Haystack - 25 Jan 2014 15:10 - 35884 of 81564

For those interested in photography, I just picked up a lens for my wife's camera.

It is a 70-300 Canon EF IS zoom. It has image stabilisation by using a gyro to spot the slightest movement in any plane. The onboard computer then moves one of the 15 internal internal lenses to realign the light path to hit the focal plane as intended. It is so good that it gives you three stops improvement in camera shake. You can hand hold it zoomed out at 300mm at 1/45 sec. Some people can manage to hand hold it at up to 1/2 sec at 300mm. Nice toy.

Fred1new - 25 Jan 2014 15:51 - 35885 of 81564

You can trust the torrid party after 4 years of broken promises and a broken fragmented country.

Suggest that Manuel should look at the various future independent projections as well as below.

The Nasty party is a party of PR agents playing to the the tunes of Bing Crosby.

I belonging to the past. Yesterday's men and women.

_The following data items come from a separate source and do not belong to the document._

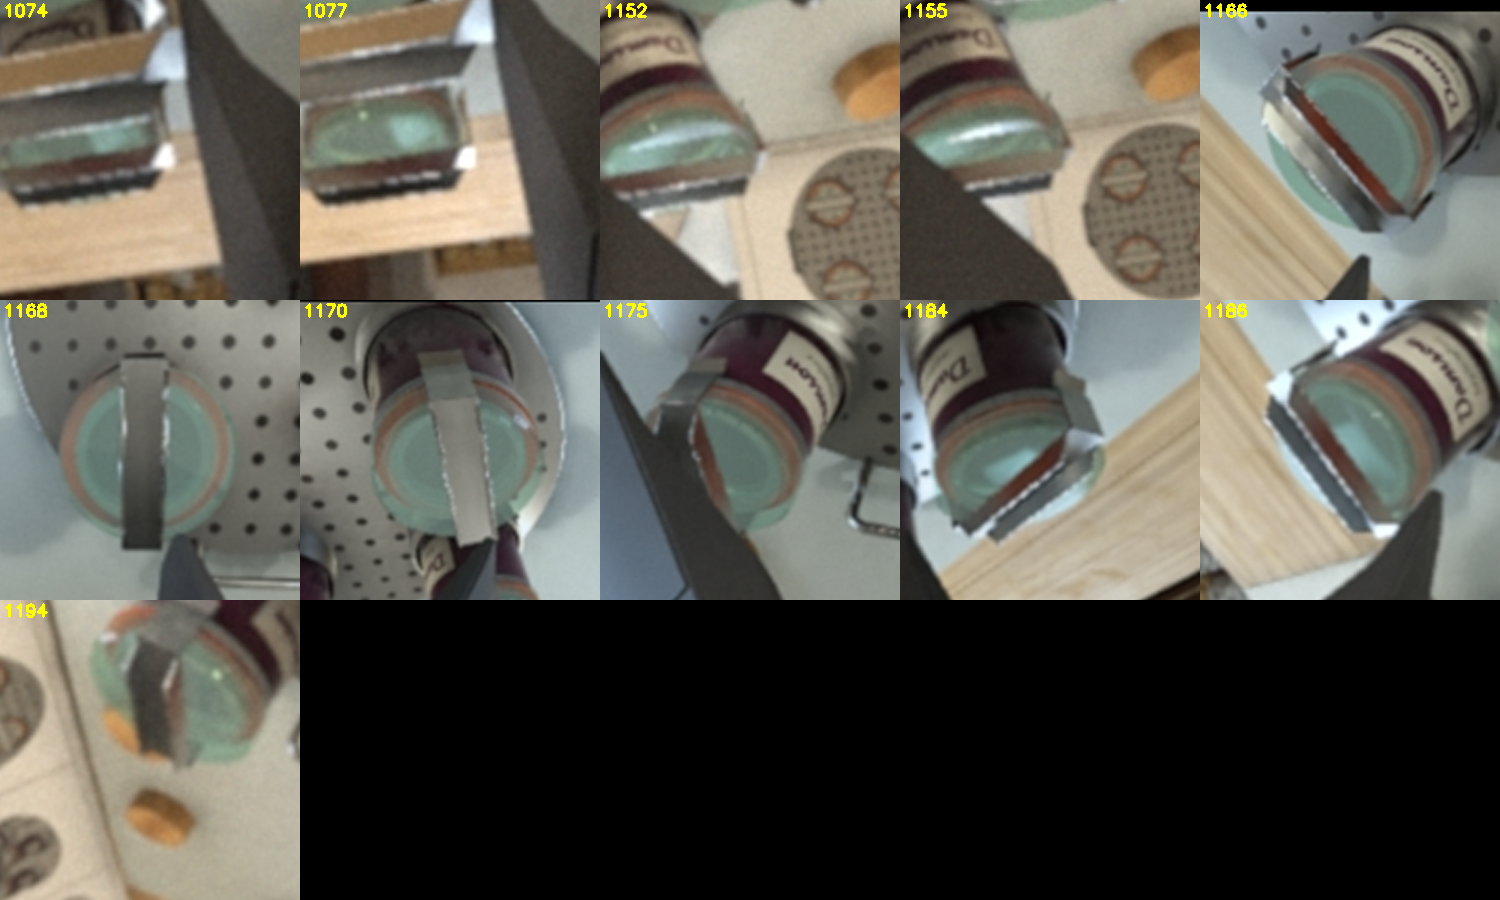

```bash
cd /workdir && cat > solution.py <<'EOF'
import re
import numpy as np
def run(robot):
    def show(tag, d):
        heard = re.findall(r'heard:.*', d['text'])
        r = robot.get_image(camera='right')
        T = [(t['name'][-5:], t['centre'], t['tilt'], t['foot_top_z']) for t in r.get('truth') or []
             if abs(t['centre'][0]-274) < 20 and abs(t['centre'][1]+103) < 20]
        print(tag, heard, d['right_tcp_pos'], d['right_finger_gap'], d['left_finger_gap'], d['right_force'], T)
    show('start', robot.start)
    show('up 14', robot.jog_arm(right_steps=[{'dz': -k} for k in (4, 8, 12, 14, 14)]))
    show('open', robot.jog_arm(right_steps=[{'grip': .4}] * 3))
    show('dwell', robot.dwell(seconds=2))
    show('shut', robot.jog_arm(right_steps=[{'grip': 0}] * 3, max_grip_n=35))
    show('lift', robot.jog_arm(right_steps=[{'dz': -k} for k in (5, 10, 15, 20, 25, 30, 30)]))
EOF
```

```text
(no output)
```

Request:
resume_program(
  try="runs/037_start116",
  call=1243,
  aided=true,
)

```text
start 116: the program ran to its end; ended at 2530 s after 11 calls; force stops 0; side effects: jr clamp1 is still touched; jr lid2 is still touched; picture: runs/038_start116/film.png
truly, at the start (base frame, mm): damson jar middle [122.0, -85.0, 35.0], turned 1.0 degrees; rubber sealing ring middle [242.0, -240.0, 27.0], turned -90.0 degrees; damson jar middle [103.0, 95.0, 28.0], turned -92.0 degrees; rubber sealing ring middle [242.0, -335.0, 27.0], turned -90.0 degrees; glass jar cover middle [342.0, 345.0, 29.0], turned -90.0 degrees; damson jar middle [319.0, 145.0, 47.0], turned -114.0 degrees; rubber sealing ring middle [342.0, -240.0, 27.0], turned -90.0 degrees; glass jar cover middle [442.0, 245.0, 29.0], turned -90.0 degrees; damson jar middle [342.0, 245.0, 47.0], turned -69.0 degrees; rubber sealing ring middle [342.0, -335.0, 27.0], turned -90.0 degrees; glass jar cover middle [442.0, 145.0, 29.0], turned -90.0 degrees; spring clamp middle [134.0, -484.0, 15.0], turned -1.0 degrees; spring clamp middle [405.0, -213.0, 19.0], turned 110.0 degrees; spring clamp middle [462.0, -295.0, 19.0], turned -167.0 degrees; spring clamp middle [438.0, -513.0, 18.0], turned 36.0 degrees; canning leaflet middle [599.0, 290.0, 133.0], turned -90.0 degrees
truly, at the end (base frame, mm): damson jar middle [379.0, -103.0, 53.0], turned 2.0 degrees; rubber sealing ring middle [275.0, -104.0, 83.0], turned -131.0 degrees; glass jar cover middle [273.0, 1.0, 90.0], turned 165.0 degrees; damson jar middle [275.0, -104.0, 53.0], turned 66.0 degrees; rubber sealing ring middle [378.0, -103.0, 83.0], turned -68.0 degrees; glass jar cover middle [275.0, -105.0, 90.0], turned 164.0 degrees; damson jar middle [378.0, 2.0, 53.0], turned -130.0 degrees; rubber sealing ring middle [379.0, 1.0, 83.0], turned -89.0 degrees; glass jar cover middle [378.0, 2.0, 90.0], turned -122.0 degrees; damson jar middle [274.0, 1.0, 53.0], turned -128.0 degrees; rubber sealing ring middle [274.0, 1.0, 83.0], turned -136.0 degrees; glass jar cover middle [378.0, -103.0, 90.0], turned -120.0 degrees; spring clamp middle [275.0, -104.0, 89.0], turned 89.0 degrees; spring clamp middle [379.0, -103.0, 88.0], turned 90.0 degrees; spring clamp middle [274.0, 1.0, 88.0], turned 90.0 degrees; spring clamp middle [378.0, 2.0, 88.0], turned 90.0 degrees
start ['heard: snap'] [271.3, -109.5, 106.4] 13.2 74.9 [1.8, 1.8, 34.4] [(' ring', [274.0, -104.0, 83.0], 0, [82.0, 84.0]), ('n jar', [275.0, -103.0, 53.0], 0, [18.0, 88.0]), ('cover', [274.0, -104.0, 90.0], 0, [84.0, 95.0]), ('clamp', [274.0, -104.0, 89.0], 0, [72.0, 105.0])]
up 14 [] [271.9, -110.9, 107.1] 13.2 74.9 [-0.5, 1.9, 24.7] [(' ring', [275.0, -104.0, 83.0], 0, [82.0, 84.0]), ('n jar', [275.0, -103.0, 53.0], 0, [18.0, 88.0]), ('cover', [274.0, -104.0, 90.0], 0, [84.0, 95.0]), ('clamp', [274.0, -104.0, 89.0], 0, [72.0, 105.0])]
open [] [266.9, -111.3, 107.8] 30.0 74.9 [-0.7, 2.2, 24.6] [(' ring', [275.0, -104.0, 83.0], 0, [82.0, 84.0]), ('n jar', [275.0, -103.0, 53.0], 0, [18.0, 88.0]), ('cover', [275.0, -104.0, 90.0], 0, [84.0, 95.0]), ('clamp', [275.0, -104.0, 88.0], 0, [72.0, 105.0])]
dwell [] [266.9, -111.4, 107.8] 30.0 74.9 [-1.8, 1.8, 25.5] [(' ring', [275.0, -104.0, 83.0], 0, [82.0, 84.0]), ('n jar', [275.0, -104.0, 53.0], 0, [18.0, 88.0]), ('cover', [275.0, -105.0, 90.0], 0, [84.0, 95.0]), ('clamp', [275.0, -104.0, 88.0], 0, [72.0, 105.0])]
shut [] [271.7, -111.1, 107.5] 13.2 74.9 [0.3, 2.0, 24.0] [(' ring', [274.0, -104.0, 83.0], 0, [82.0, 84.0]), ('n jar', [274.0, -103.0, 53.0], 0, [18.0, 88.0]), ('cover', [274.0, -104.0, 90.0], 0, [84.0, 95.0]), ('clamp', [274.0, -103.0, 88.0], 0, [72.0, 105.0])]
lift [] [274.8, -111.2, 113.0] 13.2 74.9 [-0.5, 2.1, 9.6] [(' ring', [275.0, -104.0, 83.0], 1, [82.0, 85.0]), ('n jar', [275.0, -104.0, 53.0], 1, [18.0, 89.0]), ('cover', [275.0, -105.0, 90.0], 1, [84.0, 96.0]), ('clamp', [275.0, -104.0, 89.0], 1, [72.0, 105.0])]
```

Current UK National Debt Numbers
Gross National Debt
FY 2013* £1.16 trillion
FY 2012* £1.04 trillion
FY 2011 £0.91 trillion
FY 2010 £0.76 trillion
FY 2009 £0.62 trillion
FY 2008 £0.53 trillion
Note:
* Future National Debt is estimated by HM Treasury.


-----------

2517GEORGE - 25 Jan 2014 16:42 - 35886 of 81564

These lefties don't like the fact that the Tories are (despite many mistakes) turning the UK around. No mention of Balls-up's U-turn from red1, given his propensity to highlight Tory U-turns.
2517

cynic - 25 Jan 2014 16:51 - 35887 of 81564

i wonder if i should actually squelch fossy, for i never read his posts any more as frankly you can't have a sensible discussion with him, and it's no earthly use posing him a question, as he never ever answers - i tried several times in the past

at least by squelching him, he doesn't take up unwanted space on the page

Haystack - 25 Jan 2014 16:56 - 35888 of 81564

Interesting to look at the second chart where you can see the defecit increasing fast under Brown/Darling especially from 2008 to 2009 where it just shot up, more than doubling at 2.5 times. From then under Osborne it is shown to be falling year on year.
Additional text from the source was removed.